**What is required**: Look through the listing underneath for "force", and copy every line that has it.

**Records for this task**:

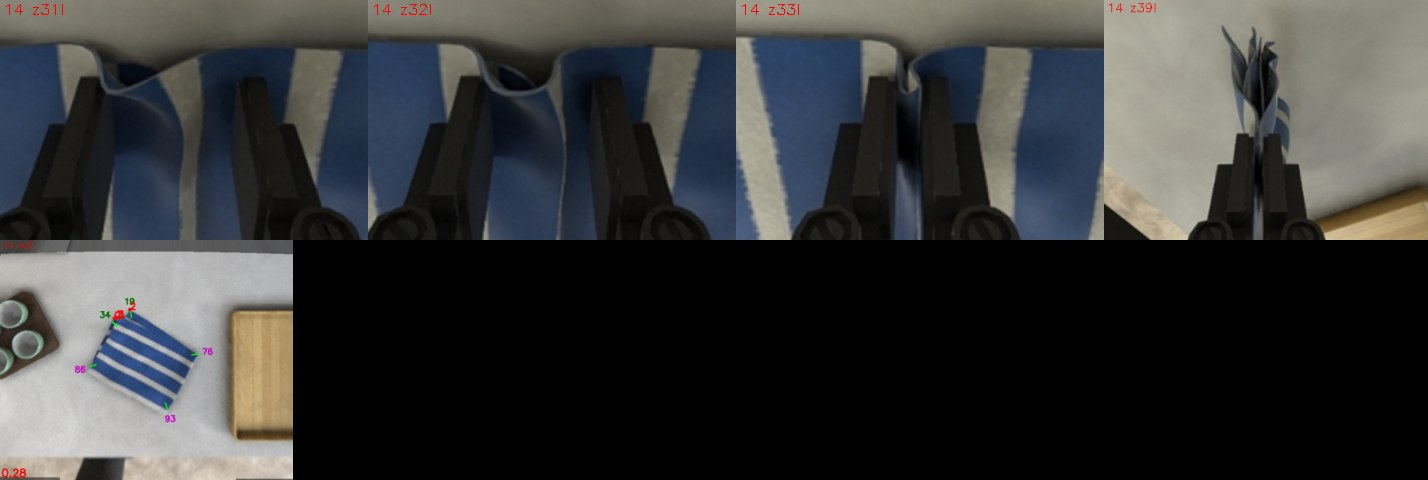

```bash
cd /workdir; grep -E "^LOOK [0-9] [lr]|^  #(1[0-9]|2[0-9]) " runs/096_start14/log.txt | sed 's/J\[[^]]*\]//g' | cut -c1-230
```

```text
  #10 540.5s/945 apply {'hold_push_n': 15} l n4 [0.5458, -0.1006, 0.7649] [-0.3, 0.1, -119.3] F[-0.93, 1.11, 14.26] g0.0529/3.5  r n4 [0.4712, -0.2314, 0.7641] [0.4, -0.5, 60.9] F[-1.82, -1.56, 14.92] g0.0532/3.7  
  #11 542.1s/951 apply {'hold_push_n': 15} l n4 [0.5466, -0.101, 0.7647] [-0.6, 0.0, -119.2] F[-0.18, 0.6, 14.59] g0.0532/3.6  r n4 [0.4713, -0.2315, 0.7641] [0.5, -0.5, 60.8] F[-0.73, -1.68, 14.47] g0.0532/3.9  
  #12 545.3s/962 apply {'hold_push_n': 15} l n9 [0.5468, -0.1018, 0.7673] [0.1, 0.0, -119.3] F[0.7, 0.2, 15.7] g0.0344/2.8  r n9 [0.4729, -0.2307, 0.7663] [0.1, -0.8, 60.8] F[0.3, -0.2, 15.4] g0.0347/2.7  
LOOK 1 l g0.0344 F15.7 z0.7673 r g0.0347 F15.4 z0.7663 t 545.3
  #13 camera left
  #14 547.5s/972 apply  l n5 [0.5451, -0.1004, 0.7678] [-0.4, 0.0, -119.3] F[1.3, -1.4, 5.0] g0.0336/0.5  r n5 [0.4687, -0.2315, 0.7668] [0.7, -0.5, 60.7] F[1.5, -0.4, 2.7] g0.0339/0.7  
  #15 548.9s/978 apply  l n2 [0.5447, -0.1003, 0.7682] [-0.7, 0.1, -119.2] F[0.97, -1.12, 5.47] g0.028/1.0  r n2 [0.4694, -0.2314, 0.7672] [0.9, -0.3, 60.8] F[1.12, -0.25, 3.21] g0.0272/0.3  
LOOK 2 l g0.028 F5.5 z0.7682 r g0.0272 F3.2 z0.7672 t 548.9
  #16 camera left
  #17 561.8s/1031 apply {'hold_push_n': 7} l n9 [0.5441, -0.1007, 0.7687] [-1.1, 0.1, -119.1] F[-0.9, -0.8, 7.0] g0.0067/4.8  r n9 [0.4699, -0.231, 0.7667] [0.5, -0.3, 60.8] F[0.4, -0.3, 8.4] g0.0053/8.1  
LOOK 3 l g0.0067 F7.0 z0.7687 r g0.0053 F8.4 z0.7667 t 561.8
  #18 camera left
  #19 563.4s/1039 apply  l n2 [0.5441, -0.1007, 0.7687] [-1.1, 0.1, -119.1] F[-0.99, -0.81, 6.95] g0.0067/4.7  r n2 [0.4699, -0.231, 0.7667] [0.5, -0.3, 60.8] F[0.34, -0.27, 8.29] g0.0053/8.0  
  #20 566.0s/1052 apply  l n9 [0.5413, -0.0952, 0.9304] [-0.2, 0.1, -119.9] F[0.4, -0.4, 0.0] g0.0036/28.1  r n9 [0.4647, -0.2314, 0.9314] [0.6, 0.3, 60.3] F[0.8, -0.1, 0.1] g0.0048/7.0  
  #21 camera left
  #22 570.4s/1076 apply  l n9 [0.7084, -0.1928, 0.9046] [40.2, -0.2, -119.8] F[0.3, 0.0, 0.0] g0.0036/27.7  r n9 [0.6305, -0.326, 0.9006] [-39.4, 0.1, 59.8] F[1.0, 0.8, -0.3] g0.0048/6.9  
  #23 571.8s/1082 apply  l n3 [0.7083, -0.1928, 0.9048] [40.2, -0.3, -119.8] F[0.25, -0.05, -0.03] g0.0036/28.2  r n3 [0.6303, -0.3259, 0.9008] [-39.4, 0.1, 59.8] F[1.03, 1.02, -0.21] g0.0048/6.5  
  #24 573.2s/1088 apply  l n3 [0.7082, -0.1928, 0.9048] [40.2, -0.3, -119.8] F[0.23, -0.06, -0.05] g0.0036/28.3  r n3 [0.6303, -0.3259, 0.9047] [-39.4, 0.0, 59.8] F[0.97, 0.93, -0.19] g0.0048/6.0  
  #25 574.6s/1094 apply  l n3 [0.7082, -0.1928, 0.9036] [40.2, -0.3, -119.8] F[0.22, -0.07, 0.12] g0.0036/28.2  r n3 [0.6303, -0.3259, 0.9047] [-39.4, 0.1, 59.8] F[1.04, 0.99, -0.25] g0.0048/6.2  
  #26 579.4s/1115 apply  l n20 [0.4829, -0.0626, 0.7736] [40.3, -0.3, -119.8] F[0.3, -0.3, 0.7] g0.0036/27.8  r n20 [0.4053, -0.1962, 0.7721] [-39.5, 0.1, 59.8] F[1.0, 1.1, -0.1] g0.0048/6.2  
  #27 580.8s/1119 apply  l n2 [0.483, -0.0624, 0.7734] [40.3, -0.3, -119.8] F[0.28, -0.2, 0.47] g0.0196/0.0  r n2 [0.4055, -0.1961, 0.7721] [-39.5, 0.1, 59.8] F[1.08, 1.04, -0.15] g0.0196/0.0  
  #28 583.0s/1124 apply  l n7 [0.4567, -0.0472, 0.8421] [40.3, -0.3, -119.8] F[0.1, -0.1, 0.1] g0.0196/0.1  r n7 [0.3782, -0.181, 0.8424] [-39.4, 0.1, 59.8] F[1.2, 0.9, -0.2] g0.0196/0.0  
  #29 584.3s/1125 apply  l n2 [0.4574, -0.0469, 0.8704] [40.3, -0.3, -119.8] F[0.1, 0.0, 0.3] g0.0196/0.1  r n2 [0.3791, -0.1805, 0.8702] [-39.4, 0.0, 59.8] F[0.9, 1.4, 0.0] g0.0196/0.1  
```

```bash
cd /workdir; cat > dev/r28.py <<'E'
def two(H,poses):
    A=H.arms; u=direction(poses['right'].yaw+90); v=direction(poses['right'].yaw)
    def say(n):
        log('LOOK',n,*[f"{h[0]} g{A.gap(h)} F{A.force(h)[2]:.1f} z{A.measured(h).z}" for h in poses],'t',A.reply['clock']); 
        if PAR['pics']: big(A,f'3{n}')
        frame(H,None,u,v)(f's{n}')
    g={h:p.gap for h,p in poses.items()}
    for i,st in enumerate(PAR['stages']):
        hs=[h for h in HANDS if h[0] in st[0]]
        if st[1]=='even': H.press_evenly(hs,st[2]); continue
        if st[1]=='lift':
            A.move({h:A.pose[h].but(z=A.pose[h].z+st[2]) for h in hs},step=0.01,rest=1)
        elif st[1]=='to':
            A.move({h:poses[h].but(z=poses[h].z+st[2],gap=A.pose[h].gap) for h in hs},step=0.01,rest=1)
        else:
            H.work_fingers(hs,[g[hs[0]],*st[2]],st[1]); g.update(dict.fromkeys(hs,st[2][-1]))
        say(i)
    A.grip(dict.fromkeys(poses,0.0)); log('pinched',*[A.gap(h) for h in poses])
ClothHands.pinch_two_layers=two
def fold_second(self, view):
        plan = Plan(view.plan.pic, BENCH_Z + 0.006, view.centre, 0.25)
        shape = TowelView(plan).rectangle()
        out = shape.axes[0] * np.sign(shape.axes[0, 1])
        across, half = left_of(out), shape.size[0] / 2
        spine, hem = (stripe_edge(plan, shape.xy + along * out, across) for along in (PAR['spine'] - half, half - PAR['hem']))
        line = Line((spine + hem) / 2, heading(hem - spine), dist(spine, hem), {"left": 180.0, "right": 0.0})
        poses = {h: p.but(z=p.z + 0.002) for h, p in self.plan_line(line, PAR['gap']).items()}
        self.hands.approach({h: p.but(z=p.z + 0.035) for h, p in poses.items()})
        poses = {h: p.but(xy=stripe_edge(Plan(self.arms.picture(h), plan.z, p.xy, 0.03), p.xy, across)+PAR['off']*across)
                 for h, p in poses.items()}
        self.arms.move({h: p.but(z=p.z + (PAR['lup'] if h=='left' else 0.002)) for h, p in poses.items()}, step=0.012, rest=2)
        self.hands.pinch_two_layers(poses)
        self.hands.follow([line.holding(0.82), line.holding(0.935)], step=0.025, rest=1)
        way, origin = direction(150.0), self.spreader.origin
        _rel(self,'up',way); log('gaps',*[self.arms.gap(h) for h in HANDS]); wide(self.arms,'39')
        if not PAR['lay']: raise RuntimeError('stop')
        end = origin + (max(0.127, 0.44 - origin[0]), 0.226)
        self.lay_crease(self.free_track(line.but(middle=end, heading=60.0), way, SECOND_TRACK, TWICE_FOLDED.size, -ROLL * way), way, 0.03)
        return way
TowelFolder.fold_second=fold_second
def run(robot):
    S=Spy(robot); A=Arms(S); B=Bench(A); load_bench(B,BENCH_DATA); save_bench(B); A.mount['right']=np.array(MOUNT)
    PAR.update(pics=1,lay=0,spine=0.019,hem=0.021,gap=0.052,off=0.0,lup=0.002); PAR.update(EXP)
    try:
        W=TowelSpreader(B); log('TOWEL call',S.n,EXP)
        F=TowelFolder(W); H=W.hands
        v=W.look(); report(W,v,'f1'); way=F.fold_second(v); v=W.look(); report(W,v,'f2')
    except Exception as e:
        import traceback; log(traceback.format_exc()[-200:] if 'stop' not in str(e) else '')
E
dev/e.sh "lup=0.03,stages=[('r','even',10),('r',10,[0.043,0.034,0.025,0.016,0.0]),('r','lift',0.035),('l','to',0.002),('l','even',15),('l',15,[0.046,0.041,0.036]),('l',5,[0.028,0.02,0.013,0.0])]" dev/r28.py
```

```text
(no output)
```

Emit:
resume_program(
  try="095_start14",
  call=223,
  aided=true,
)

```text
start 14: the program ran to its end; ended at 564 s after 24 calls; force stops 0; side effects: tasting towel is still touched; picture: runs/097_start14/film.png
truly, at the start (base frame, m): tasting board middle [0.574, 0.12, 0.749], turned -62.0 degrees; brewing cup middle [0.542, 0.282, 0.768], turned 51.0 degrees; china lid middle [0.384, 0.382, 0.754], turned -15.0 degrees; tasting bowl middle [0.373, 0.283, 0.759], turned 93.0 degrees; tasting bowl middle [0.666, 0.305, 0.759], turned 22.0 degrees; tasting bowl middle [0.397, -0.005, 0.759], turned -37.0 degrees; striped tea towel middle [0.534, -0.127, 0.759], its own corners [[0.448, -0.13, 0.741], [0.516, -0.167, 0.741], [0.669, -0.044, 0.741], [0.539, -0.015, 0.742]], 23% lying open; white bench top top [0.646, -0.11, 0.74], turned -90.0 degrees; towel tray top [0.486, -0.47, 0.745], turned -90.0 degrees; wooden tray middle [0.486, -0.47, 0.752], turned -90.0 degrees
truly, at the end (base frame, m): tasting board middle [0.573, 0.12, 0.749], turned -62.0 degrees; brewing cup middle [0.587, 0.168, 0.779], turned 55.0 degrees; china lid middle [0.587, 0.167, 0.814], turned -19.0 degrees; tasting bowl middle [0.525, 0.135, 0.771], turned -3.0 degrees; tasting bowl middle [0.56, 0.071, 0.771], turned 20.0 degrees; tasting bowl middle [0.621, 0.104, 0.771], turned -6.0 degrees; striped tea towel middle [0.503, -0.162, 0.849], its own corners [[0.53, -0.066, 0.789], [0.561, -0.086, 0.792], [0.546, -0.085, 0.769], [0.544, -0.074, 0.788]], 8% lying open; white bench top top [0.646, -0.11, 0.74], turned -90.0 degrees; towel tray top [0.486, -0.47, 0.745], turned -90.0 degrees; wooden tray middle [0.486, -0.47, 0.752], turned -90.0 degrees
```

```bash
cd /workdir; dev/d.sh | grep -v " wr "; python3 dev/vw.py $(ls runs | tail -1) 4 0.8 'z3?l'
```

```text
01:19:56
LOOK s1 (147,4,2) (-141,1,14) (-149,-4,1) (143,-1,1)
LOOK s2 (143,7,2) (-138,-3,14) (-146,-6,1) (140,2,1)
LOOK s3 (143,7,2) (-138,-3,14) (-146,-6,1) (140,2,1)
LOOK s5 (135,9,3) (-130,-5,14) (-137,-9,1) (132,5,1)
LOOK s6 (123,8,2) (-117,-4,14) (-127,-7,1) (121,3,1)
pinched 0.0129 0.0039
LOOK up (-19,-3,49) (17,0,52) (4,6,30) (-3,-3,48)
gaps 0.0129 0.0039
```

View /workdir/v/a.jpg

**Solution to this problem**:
        log('LOOK',n,*[f"{h[0]} g{A.gap(h)} F{A.force(h)[2]:.1f} z{A.measured(h).z}" for h in poses],'t',A.reply['clock']); 
start 14: the program ran to its end; ended at 564 s after 24 calls; force stops 0; side effects: tasting towel is still touched; picture: runs/097_start14/film.png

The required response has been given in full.